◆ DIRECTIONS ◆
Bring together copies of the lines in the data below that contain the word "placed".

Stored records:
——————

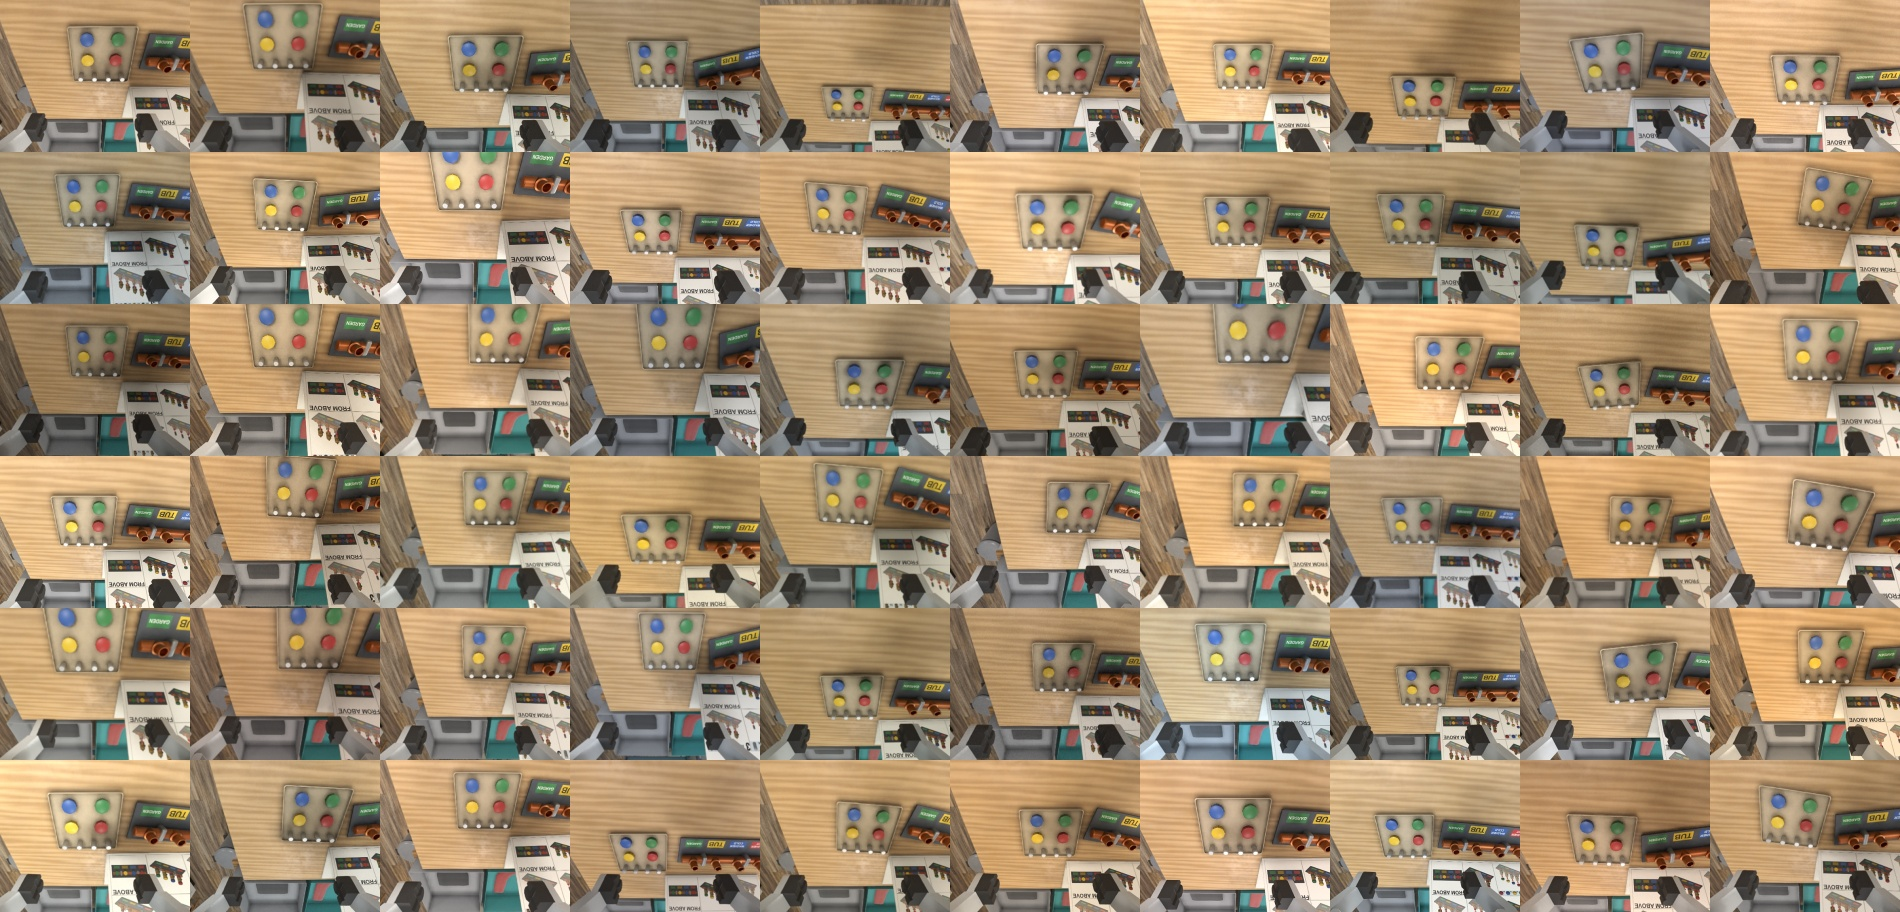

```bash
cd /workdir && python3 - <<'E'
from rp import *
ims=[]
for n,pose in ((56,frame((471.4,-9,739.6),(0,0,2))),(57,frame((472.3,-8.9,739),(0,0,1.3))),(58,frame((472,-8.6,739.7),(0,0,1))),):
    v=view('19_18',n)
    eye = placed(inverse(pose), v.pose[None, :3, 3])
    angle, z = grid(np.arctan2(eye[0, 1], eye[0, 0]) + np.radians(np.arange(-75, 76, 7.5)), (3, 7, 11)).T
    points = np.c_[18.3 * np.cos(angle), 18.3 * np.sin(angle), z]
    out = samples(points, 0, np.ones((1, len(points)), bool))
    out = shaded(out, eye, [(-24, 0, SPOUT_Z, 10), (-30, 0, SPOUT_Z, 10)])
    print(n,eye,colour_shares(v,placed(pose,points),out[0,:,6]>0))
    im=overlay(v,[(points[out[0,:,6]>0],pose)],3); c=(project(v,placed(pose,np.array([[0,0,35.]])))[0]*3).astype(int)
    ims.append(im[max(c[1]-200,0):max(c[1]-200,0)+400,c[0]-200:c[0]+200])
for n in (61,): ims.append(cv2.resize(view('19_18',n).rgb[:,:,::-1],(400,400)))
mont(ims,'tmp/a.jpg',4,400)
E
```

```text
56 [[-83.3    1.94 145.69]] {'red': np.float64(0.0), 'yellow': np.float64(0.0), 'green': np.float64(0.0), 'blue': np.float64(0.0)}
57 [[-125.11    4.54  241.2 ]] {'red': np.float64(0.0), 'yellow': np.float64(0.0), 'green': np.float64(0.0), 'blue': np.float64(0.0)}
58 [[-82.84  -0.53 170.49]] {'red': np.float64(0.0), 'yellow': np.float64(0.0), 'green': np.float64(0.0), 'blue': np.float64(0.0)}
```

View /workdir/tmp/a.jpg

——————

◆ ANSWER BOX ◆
    eye = placed(inverse(pose), v.pose[None, :3, 3])
    print(n,eye,colour_shares(v,placed(pose,points),out[0,:,6]>0))
    im=overlay(v,[(points[out[0,:,6]>0],pose)],3); c=(project(v,placed(pose,np.array([[0,0,35.]])))[0]*3).astype(int)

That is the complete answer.